Mário Centeno admite que um Brexit desordenado teria impactos “muito negativos” na economia europeia, e que Portugal não escaparia a esses efeitos, mas, ao mesmo tempo, tenta desdramatizar o pior dos cenários, garantindo que se preparou para essa eventualidade. “Essas questões estão acauteladas, não nos devemos preocupar”, disse aos jornalistas, em Bucareste, à entrada para uma reunião de ministros das Finanças do Euro.

“As nossas relações com o Reino Unido são muito importantes do ponto de vista comercial, económico, financeiro, no turismo. Muitos ingleses e britânicos têm relações muito próximas com Portugal”, sublinhou o também presidente do Eurogrupo, que assegura ainda que tudo o que havia a fazer para preparar uma saída caótica “foi feito”, referindo-se aos planos de contingência.

Esta quinta-feira, a diretora-geral do FMI avisou que “Portugal não está inteiramente protegido”, em caso de Brexit sem acordo. Em entrevista à RTP, Christine Lagarde justificava que “há muito comércio entre Portugal e o Reino Unido e (que) têm uma grande atividade de serviços, que é o turismo, amplamente aberto ao Reino Unido”.

Confrontado com os alertas, Mário Centeno, desvaloriza. “Eu não sei se algum país está completamente protegido para uma saída sem acordo, dada a sua dimensão em termos de implicações”. E questionado sobre se Portugal está menos protegido do que os outros responde: “não acredito, nós fizemos tudo internamente para estar preparados”.

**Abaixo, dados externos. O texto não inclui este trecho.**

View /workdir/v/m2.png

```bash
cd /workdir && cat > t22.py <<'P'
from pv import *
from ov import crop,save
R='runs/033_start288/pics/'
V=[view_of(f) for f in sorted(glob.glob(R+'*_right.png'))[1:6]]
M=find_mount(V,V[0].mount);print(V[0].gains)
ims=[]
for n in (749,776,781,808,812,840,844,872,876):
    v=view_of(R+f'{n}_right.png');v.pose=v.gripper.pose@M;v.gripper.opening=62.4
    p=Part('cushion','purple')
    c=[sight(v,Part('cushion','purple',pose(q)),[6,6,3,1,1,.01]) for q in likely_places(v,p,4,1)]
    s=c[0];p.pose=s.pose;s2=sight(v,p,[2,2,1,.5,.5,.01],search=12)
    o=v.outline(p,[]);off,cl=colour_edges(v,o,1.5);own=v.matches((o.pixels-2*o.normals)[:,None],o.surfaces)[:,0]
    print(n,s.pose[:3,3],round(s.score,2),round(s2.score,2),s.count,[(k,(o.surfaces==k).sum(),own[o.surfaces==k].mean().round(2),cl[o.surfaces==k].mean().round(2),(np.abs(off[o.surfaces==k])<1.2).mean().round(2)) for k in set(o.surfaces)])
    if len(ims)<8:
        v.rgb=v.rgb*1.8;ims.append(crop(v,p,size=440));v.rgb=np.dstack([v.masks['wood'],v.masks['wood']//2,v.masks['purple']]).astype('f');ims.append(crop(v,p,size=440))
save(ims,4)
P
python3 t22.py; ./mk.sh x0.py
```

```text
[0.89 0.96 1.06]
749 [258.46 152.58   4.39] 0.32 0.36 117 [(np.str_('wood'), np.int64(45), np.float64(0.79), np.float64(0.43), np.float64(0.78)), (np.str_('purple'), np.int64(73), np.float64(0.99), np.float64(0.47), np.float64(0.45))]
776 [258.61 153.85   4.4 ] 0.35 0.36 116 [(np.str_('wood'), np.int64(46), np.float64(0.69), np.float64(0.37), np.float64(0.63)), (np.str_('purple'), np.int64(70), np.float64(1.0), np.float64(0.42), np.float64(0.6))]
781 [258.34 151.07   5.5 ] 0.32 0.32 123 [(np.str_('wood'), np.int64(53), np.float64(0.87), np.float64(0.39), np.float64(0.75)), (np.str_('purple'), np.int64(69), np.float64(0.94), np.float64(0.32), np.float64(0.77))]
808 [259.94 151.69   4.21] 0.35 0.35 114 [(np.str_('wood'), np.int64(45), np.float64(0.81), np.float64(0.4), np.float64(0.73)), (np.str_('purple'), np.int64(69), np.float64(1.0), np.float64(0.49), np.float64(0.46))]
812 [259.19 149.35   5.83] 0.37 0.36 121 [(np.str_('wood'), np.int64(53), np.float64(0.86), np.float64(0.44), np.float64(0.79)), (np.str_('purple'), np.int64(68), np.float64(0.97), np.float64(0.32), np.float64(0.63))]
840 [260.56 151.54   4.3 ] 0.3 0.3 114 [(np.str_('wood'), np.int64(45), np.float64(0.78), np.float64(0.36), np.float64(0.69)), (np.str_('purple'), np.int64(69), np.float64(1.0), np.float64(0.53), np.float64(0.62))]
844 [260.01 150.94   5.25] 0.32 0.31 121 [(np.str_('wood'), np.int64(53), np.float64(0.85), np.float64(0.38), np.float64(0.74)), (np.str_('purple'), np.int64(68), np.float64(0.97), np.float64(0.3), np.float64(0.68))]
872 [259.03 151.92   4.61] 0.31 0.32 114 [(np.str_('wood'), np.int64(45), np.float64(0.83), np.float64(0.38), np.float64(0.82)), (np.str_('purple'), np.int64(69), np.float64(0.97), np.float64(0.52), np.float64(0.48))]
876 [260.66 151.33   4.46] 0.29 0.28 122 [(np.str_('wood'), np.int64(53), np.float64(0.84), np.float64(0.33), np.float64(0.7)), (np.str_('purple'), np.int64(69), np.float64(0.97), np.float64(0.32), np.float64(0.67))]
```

A diretora-geral do FMI aponta ainda a República da Irlanda e a Holanda como os países mais afetados por um Brexit caótico, devido às fortes relações comerciais com os britânicos.

BREXIT CAÓTICO DEVE SER EVITADO A TODO O CUSTO
O ministro português das Finanças volta também a dizer que dever ser feito tudo para que o Reino Unido saia do projeto europeu de forma amigável. “Politicamente é preciso continuar a passar a mensagem de que uma saída sem acordo é muito negativa para todos e deve ser evitada a todo o custo”.

Mário Centeno está hoje em Bucareste para mais uma reunião do Eurogrupo. Em cima da mesa estarão os planos de contingência em caso de um Brexit sem acordo e também a reforma da zona euro.

Na próxima quarta-feira, os líderes europeus voltam a reunir-se em Bruxelas, numa cimeira extraordinária para discutir o Brexit. Até lá, Londres terá de decidir se pede ou não uma extensão mais longa do artigo 50 do Tratado de Lisboa, o que permitiria aos britânicos ficarem mais alguns meses na UE, sob condição de participarem nas eleições europeias que decorrem de 23 a 26 de maio.

Theresa May está atualmente em conversações com a oposição trabalhista de Jeremy Corbyn. A primeira-ministra britânica continua a acreditar na aprovação do acordo que já foi chumbado três vezes, e a insistir numa extensão curta, que poderia ir até 22 de maio.

Sem aprovação do acordo, e sem um novo adiamento da saída, o Brexit caótico e desordenado pode tornar-se inevitável à meia-noite de 12 de abril, onze da noite em Lisboa e Londres.